Nas noites em que o coração está calmo, aquelas em que te deitas ao meu lado e me embalas até adormecer, eu fecho os olhos e penso no quão sortuda sou. Qual era a rapariga que todas as noites não desejava aquilo que eu costumo ter todos os dias, qual era a rapariga que não sonhava com o seu amor nos braços e um aconchego mais forte? Muito poucas, provavelmente. Porque é essa a melhor sensação do mundo, depois de um dia aterrador, poder cair no colo de alguém que nos ama e nos faz tudo por um sorriso, um pequeno sorriso que seja. Fui tão ingrata sem me aperceber, tenho-te tão perto e tantas vezes te dei tão pouco valor. Não sei como fui capaz, eu que sempre te estimei, eu que sempre te amei. Não se repetirá, amor.

1 comentário:

Violeta Soares disse...

Olha, eu sou essa rapariga que sonho em poder tê-lo comigo todas as noites, todos os dias.
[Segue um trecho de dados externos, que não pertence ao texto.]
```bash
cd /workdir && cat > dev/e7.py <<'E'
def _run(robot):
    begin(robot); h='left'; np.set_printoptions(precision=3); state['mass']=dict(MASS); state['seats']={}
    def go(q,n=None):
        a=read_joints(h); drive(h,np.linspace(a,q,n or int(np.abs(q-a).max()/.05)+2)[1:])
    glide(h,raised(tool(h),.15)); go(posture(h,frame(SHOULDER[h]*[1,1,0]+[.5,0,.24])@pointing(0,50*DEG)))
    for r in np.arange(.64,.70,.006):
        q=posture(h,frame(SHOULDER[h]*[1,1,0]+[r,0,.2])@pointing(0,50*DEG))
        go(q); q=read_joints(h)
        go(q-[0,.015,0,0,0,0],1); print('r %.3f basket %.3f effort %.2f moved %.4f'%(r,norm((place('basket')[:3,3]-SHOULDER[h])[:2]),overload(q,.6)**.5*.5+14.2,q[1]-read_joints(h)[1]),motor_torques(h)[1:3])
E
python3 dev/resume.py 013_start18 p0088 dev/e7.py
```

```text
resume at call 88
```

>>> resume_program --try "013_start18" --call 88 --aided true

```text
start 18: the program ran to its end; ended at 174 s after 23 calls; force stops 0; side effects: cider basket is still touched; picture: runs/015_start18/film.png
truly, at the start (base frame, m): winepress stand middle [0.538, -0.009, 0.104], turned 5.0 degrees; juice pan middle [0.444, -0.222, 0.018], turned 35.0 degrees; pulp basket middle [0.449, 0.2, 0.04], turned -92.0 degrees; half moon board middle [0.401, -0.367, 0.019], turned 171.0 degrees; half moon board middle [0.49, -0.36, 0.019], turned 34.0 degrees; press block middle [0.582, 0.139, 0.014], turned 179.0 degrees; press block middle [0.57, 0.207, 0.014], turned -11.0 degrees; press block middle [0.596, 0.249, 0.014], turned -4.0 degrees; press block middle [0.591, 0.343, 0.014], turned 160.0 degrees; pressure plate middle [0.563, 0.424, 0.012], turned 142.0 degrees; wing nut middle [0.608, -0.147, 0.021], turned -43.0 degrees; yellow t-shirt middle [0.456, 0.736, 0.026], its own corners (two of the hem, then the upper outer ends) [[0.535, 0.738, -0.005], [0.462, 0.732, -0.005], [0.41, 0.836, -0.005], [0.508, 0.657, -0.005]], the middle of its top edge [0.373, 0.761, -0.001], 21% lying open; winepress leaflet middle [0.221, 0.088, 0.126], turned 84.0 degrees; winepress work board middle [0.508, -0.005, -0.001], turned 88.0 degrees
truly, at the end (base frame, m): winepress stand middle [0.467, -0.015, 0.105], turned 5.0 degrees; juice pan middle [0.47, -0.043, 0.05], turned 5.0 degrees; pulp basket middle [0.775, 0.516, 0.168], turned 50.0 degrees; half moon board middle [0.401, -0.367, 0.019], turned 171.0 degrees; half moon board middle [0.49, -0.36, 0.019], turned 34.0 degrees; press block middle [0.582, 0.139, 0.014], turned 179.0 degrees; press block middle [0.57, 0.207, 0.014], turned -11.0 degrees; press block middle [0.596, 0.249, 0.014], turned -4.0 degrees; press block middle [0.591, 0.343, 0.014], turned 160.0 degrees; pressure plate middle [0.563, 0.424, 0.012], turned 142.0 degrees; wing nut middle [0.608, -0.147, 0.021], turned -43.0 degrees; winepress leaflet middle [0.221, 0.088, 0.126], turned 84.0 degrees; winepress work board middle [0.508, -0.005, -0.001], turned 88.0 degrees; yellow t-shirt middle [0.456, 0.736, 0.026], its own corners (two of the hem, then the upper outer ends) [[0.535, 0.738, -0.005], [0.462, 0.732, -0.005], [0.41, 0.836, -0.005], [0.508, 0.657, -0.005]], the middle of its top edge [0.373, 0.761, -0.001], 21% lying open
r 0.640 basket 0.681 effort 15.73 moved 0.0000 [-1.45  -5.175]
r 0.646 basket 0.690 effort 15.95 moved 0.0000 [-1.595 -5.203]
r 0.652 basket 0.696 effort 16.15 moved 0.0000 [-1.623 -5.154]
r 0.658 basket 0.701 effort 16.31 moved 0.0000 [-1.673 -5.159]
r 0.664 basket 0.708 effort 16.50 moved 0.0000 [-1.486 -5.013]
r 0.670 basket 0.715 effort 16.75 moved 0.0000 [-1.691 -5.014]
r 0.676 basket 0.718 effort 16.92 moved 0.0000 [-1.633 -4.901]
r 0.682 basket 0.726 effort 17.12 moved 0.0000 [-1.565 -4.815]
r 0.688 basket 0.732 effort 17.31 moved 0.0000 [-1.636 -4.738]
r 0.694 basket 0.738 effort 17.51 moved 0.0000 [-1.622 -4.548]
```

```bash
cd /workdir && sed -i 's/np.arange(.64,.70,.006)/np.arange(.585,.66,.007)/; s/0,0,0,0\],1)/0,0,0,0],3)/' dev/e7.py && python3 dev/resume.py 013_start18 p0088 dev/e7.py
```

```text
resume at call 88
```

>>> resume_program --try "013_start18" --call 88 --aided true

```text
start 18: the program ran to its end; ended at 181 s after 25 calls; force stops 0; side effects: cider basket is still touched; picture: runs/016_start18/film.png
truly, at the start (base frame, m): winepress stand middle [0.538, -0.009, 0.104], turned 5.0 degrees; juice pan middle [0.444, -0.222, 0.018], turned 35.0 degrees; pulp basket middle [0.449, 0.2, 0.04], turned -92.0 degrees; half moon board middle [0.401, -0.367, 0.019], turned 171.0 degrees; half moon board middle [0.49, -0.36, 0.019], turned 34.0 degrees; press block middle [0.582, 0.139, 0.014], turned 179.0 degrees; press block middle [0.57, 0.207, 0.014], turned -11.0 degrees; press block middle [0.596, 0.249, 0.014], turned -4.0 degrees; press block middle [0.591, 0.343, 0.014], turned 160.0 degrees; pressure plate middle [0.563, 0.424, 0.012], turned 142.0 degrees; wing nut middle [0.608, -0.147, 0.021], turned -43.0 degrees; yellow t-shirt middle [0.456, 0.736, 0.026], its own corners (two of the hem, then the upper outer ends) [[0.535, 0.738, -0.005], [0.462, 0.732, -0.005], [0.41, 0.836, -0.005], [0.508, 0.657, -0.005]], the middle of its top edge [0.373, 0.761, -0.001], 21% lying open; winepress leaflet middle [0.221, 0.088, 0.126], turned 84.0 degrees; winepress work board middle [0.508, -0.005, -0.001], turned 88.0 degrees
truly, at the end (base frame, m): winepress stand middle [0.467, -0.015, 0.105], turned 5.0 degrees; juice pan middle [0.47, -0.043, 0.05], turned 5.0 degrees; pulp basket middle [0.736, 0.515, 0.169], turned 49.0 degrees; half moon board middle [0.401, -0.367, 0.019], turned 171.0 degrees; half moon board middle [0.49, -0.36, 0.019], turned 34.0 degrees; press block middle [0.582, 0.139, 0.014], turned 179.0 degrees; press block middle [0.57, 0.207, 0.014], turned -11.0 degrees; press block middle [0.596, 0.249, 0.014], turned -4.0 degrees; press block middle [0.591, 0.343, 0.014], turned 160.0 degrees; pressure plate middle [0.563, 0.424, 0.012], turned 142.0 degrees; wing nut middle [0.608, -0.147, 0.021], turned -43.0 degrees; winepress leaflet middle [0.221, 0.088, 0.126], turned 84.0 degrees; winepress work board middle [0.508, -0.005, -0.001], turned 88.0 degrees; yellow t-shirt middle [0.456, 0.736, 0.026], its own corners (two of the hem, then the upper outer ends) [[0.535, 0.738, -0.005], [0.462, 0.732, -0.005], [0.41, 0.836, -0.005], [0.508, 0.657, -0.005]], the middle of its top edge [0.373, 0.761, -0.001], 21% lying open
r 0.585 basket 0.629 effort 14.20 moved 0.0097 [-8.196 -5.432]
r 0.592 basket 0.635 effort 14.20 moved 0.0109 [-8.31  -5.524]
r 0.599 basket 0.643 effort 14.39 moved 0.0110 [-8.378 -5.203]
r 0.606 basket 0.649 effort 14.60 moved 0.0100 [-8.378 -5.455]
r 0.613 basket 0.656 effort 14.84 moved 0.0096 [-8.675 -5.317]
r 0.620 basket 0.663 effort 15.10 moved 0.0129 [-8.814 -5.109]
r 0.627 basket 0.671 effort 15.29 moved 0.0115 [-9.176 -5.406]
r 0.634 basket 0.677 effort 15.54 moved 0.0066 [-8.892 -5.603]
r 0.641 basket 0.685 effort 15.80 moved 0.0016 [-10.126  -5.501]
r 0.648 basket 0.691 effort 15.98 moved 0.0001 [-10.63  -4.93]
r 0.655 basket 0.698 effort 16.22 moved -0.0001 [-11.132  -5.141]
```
Poder chegar a casa e enterrar a cara no peito dele enquanto esqueço o quão péssimo foi o meu dia. E não passam de sonhos. Pois são raras as vezes que isso me é possível. Lembra-te de mim se te ajudar. :p
Mas não penses que foste ingrata. Tens-lhe dado todo o amor que tens em ti, não duvido disso. ;)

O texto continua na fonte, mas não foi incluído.